Subito si ritorna con i piedi per terra davanti ad All di Cattelan, opera già vista a Palazzo Grassi. La forma incongrua di questi 9 corpi coperti da un lenzuolo, il tutto in marmo, ci lascia increduli e quasi a disagio, anche se la sovraesposizione di quest’opera ne fa il perdere il fascino e il mistero che si dovrebbe provare.

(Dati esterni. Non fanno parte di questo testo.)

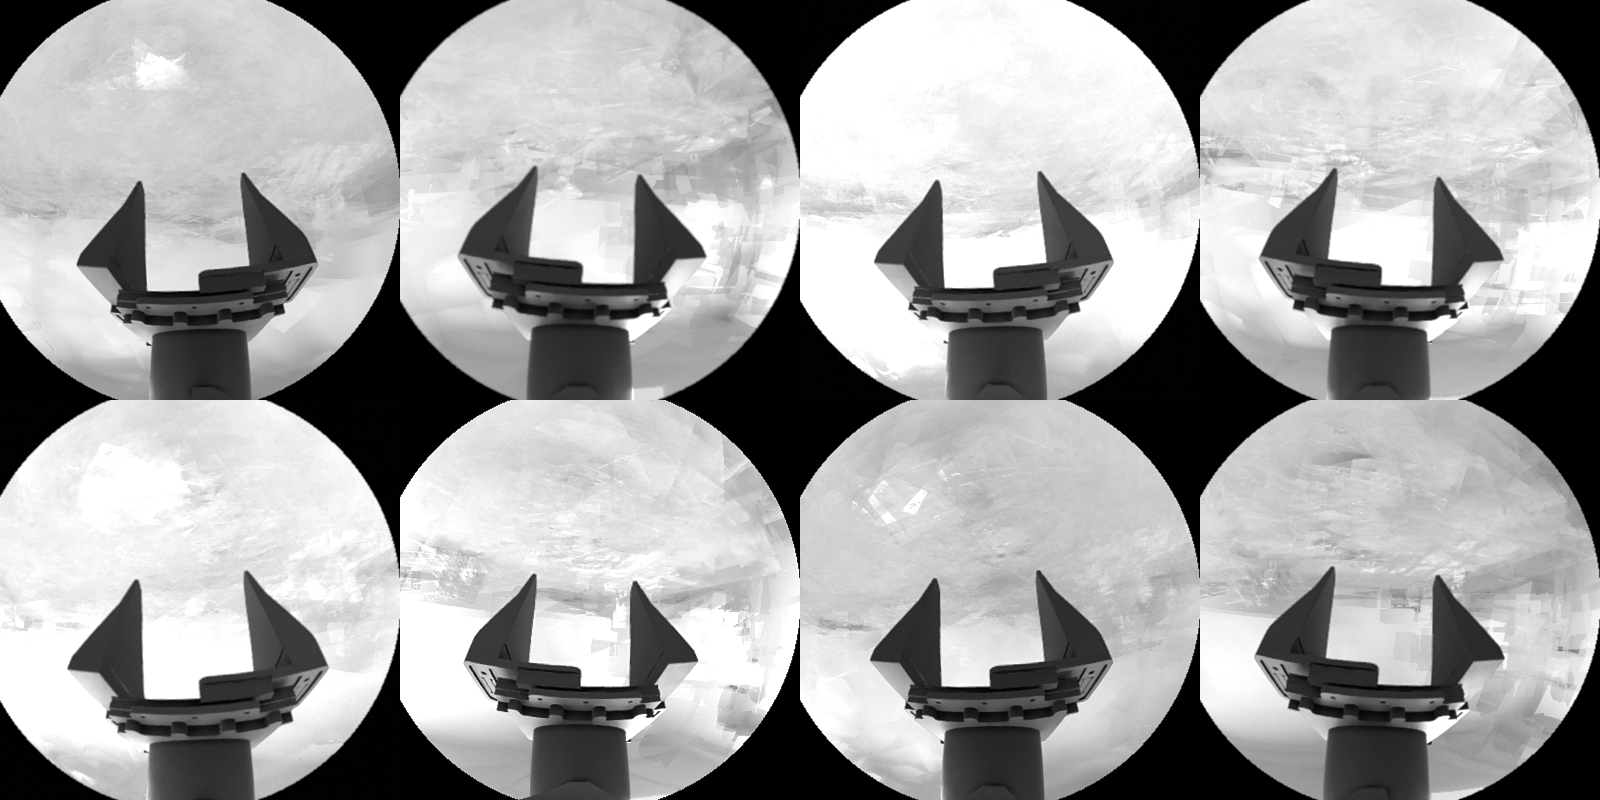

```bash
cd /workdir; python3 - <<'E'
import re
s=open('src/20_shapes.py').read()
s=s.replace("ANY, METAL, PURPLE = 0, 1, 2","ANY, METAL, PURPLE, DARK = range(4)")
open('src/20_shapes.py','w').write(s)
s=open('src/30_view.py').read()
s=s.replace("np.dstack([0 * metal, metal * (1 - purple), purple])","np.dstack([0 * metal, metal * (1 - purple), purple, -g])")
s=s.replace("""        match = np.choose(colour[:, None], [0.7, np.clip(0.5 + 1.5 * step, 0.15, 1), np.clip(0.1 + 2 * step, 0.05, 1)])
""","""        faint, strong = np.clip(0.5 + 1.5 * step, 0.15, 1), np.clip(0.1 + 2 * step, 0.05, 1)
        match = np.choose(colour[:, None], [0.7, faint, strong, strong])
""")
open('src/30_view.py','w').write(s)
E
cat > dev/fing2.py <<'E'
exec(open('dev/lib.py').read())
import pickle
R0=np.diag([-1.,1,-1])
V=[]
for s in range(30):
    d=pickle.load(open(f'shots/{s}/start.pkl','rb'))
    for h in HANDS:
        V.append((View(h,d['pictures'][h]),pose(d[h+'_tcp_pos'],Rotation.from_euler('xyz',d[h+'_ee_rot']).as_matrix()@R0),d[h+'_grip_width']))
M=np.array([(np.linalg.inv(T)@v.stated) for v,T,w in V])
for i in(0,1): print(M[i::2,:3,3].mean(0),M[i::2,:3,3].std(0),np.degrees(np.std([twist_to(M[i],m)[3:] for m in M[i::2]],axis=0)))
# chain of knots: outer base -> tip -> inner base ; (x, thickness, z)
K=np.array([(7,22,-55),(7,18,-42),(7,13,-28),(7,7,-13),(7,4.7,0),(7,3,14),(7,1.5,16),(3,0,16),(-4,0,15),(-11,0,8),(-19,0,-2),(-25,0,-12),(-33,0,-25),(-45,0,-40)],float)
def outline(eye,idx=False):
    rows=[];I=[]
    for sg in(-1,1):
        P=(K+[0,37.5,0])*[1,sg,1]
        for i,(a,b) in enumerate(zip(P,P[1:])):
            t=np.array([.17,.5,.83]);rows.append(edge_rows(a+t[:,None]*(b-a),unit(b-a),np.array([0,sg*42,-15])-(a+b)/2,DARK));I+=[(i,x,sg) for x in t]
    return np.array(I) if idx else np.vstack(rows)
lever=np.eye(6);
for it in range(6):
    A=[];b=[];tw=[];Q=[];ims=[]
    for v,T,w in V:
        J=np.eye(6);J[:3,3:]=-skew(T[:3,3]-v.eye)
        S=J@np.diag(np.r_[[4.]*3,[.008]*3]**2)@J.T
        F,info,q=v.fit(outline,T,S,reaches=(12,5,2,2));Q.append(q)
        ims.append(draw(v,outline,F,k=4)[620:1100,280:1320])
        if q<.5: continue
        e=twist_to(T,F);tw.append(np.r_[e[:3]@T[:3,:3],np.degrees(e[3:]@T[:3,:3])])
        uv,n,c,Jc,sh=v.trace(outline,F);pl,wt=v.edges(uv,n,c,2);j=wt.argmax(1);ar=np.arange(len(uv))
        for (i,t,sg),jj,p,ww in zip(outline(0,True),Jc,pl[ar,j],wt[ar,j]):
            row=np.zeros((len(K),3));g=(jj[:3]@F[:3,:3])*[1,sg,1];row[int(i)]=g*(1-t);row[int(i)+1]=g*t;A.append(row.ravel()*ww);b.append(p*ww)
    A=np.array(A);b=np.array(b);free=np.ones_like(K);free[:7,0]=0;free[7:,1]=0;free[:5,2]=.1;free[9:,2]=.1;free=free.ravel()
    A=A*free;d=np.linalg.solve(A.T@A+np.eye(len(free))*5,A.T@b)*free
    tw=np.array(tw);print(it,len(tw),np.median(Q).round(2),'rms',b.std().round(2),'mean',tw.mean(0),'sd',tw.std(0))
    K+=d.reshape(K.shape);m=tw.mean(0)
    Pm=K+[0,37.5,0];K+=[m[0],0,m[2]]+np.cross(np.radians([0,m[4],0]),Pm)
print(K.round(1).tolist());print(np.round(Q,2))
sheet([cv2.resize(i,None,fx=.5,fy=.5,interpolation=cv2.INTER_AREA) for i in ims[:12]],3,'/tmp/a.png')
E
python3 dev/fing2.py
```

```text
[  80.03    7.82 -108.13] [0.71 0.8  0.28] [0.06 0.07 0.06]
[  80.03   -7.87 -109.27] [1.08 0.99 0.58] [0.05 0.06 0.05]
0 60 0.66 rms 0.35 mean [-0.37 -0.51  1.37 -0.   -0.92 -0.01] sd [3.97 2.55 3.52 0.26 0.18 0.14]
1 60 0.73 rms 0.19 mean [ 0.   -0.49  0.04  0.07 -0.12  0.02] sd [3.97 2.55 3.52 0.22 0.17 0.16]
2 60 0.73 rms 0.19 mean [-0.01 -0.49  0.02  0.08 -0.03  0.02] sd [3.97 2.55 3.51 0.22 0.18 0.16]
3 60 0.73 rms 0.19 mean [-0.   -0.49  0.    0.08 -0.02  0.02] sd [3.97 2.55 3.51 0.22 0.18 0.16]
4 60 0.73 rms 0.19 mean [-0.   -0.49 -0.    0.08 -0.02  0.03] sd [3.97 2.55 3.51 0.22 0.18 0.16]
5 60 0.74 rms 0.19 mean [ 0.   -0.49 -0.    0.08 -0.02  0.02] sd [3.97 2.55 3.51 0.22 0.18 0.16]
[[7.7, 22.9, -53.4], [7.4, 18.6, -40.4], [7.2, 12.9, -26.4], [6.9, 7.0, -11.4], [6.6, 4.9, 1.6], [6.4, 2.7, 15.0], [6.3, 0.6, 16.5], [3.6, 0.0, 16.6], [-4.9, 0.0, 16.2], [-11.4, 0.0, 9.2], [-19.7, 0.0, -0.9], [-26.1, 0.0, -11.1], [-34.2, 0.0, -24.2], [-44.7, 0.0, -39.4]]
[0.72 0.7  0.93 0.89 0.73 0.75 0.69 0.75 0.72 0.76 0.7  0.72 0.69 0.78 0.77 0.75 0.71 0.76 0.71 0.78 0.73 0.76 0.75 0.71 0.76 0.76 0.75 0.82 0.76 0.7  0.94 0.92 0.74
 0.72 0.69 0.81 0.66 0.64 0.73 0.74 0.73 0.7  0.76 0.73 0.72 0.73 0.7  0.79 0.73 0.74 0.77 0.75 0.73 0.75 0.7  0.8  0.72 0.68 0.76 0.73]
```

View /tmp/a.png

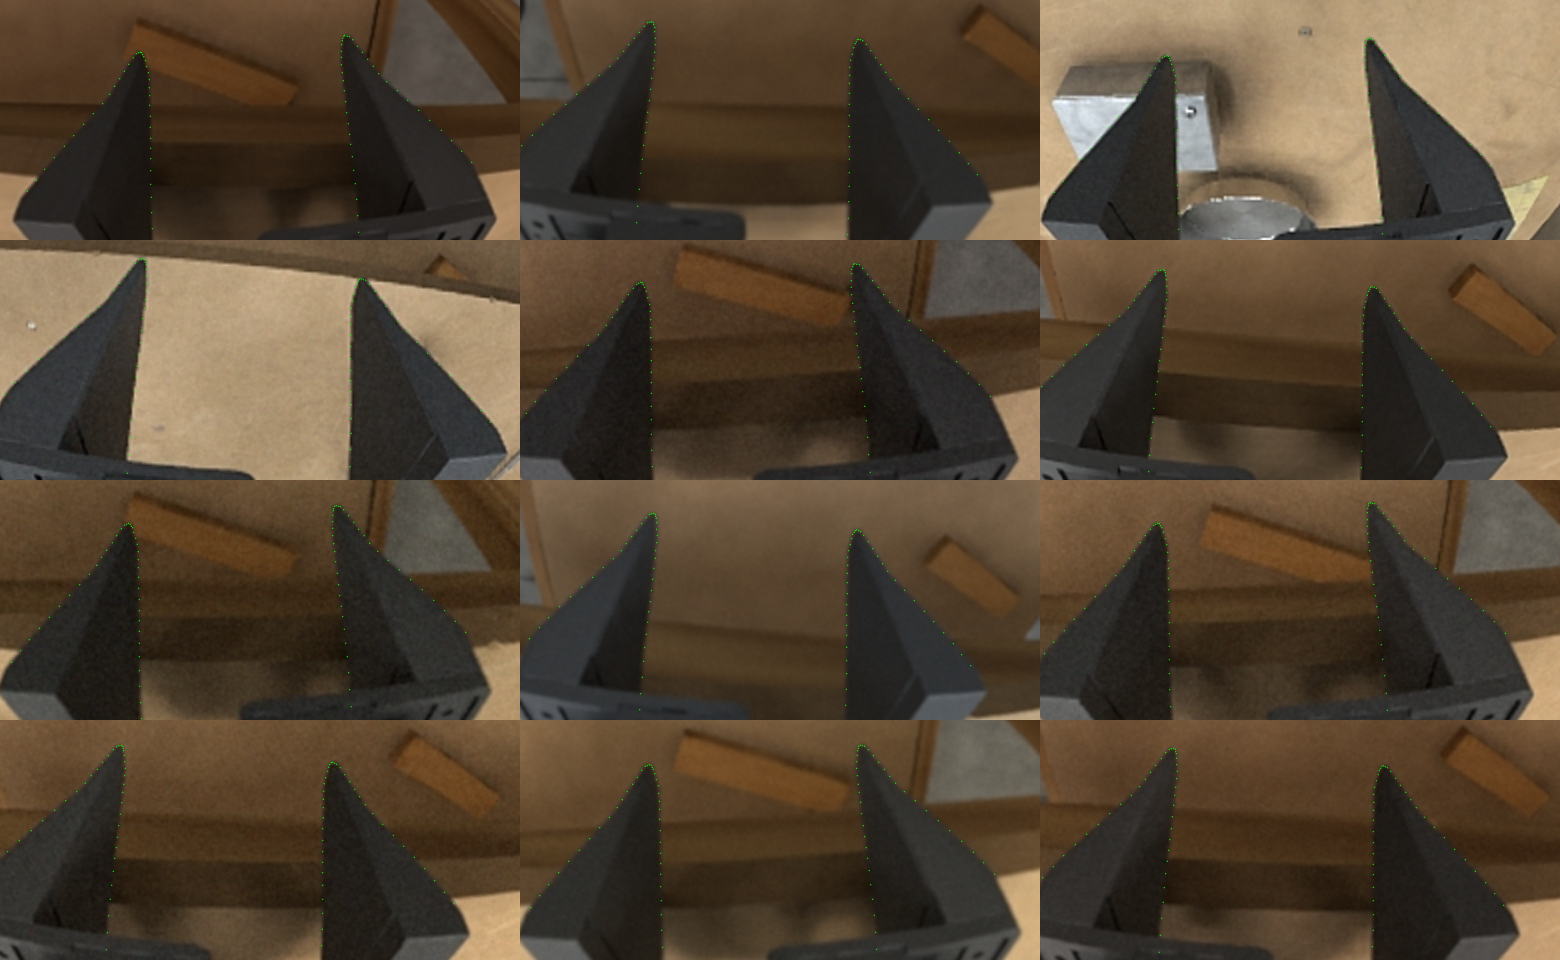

Si arriva poi a Chen Zhen, artista cinese da sempre attento al concetto di multiculturalismo; tra le opere esposte spiccano le 5 sedie trasformate in casette con l’ausilio di candele colorate, parte di un lavoro più ampio e frutto della collaborazione di bambini di strada brasiliani. E’ forse questa l’opera più gioiosa dell’intera mostra, la più costruttiva e quella che trasmette volontà e possibilità di cooperazione, anche se convive nella stessa sala con undici organi di cristallo disposti su un lettino chirurgico, riferimento alla fragilità della condizione umana e sicuramente alla leucemia che colpì l’artista a 25 anni.
Si incontra poi nuovamente Thomas Schütte e il suo approccio antieroico all’arte: se la statua all’esterno comunica impotenza, qui con Efficiency Men (anche questa opera già vista a Punta della Dogana) rimanda all’idea di alienazione, di mancanza di identità, di catena di montaggio.
Si scende poi al piano terra per trovare il ciclo pittorico sull’età assiale di Sigmar Polke: polisemia, trasformazione, unione tra visibile e invisibile, trasparenza. Opera che incuriosisce e stupisce per la tecnica e per i giochi di luce e decisamente molto simbolica dal punto di vista del contenuto anche perché si appoggia a riferimenti classici.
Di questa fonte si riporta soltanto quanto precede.